A uva Ancellotta é outra que tem feito bonito no Sul. Conhecida por produzir o vinho frisante Lambrusco, ela também é cultivada para elaborar excelentes tintos frescos e perfumados como no caso do premiado Ancellotta Reserva da Giacomin.

Já a quase desconhecida Teroldego tem um background histórico muito rico. Acredita-se que tenha sido originada no Trentino, região de onde saíram muitas famílias que imigraram para o Brasil. Atualmente, vários enólogos brasileiros, no intuito de resgatar a cultura dos antigos colonos e dar mais identidade à nossa produção, se dedicam a estabelecer a uva no RS.

O resultado são vinhos robustos, exóticos, mas com taninos mais suaves e doces. Quem puder conhecer, não perca a chance. O Don Guerino Gran Reserva Teroldego representa bem a uva, com sua boa acidez e sabores achocolatados e de ervas finas. Está por R$57 na Casa Mayer.

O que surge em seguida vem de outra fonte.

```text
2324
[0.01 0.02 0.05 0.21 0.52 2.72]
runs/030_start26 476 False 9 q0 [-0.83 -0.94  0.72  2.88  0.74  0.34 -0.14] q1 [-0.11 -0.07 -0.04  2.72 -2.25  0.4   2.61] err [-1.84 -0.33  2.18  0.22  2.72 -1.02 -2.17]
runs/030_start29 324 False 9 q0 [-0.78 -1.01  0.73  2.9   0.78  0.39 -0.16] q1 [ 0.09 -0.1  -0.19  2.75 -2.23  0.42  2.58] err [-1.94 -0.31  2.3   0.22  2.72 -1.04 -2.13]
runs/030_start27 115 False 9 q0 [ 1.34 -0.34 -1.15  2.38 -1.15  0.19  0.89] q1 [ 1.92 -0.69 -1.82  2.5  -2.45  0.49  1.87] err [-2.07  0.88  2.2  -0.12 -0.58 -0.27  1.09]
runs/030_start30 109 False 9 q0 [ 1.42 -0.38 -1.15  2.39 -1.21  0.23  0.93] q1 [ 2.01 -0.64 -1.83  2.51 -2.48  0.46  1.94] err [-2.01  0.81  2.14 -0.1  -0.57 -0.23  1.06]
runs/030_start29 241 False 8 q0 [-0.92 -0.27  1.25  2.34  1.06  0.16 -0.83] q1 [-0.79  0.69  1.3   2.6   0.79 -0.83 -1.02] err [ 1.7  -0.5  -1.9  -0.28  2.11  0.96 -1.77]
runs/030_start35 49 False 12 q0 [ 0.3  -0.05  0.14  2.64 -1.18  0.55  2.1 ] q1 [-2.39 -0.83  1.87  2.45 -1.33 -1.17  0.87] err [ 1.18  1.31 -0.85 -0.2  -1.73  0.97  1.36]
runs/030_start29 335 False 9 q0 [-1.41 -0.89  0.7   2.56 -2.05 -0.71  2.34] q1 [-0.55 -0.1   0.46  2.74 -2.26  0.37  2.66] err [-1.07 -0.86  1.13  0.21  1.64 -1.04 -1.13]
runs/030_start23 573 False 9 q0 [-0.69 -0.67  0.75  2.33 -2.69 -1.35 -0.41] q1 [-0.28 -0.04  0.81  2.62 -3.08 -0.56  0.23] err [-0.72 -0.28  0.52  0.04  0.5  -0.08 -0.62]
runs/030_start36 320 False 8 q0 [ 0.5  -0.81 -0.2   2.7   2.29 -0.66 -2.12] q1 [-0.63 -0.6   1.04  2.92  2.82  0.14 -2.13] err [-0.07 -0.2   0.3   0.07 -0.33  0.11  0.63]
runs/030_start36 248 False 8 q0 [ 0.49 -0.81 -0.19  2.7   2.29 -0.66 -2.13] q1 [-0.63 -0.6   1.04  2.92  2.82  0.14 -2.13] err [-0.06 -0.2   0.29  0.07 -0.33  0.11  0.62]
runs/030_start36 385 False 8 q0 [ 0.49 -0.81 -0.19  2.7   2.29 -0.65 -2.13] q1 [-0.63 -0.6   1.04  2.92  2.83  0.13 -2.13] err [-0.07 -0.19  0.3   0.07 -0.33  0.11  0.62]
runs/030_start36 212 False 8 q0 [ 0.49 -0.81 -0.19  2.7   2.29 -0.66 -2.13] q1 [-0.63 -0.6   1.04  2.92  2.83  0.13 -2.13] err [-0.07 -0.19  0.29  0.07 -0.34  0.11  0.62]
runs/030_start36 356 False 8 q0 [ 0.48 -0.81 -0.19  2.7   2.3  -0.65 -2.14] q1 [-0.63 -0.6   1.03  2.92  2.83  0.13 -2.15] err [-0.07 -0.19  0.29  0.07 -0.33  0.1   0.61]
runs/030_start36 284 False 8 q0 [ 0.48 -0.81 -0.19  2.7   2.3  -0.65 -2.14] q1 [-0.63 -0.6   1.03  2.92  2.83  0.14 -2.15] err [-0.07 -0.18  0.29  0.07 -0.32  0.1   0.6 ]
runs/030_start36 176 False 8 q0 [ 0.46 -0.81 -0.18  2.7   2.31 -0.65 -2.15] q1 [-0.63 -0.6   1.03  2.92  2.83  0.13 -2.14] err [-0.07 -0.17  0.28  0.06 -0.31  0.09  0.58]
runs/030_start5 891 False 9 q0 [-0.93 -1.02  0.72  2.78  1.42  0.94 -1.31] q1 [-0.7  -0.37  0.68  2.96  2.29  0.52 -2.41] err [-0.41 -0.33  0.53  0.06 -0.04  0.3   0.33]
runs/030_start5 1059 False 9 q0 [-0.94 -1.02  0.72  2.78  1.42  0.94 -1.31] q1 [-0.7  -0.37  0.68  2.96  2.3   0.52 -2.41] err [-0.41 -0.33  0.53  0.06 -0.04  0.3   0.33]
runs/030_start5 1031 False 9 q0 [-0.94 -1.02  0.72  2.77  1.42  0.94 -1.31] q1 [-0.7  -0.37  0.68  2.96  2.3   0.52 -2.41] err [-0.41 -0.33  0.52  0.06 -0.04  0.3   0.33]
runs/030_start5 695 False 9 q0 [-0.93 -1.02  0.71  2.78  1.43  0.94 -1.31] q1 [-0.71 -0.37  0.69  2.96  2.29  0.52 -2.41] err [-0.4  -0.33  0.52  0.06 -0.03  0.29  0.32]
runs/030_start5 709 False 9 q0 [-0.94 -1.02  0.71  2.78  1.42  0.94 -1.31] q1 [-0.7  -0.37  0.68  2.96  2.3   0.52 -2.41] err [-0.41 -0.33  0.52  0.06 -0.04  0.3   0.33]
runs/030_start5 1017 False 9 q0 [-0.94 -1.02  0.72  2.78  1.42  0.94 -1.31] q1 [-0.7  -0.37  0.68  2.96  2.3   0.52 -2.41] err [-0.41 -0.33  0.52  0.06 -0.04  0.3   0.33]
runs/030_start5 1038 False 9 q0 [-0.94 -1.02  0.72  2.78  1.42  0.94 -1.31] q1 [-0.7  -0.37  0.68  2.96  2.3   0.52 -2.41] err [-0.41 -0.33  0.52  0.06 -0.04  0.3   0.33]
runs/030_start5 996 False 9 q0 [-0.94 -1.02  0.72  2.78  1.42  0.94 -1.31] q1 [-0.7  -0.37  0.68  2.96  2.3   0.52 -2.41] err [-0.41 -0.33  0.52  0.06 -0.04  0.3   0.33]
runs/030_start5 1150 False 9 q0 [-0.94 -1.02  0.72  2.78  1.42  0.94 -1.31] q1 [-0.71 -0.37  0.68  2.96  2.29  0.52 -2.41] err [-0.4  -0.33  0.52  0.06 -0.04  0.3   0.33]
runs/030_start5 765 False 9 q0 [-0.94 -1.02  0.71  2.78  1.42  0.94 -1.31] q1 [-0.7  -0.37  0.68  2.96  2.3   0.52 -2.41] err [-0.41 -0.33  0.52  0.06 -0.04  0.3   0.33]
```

Tem muita coisa boa dessas castas no Mercado e acredito que seja uma boa alternativa pra sair um pouco da caixinha e experimentar coisas novas. Eu, particularmente, gostaria de ver cada vez mais vinhos Teroldegos e Ancellottas sendo produzidos. São feitos de uvas que contam uma história, expressam uma cultura e entregam o DNA dos imigrantes enraizado nas terras daqui.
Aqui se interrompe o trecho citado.